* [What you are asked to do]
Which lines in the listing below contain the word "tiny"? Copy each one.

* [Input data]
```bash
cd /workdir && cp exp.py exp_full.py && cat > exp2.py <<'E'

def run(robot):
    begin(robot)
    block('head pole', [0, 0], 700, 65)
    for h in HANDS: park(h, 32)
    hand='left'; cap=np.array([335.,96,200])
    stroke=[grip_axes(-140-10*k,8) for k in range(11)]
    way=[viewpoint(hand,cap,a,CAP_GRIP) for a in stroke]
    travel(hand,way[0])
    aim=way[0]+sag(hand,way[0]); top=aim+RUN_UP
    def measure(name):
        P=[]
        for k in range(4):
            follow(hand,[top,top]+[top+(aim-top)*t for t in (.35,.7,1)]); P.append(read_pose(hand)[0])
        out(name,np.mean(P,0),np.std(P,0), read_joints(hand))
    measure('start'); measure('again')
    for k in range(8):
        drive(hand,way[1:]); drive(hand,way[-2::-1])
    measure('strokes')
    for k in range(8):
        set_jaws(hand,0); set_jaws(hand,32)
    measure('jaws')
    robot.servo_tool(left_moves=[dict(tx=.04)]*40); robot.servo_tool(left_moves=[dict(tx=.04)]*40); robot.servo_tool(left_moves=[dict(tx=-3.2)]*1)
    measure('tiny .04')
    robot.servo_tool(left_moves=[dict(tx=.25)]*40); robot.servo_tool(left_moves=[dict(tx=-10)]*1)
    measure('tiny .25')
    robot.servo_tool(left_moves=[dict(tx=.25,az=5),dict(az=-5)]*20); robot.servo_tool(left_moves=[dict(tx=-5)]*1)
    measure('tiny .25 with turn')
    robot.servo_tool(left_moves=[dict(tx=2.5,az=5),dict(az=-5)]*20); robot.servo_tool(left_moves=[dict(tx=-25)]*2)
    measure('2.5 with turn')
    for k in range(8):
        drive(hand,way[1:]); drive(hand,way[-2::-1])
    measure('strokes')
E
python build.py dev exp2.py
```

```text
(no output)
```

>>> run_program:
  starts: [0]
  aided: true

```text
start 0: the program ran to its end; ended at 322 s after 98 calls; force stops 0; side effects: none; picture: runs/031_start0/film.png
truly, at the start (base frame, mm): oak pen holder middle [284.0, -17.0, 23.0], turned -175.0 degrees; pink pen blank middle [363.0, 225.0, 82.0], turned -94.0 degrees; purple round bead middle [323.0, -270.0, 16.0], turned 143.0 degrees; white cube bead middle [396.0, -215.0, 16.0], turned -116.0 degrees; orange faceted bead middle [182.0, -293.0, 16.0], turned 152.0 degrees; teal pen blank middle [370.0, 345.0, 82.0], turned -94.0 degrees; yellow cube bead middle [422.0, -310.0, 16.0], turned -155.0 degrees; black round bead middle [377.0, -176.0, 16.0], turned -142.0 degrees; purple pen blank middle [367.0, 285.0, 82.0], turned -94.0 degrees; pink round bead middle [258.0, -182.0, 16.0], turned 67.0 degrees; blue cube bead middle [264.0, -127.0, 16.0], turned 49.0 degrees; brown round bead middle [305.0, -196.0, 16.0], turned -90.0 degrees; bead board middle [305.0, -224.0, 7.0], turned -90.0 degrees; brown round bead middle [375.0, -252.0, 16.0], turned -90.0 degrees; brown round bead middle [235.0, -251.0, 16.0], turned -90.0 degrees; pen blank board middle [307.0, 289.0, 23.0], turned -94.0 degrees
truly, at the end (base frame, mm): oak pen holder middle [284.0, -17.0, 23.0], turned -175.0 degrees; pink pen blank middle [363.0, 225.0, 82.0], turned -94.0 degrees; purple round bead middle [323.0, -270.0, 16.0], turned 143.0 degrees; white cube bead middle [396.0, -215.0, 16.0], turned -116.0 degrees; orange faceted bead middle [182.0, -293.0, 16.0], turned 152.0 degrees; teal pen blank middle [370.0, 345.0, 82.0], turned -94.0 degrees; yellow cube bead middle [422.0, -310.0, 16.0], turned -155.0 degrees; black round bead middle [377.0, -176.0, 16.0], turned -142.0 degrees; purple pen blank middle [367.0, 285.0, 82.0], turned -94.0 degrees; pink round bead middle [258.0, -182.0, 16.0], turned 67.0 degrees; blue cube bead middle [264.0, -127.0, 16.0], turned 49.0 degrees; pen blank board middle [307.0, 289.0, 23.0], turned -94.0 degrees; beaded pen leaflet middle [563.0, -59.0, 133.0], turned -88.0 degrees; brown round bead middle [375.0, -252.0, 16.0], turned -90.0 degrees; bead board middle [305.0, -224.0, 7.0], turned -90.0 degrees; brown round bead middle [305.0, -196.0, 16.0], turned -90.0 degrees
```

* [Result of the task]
    measure('tiny .04')
    measure('tiny .25')
    measure('tiny .25 with turn')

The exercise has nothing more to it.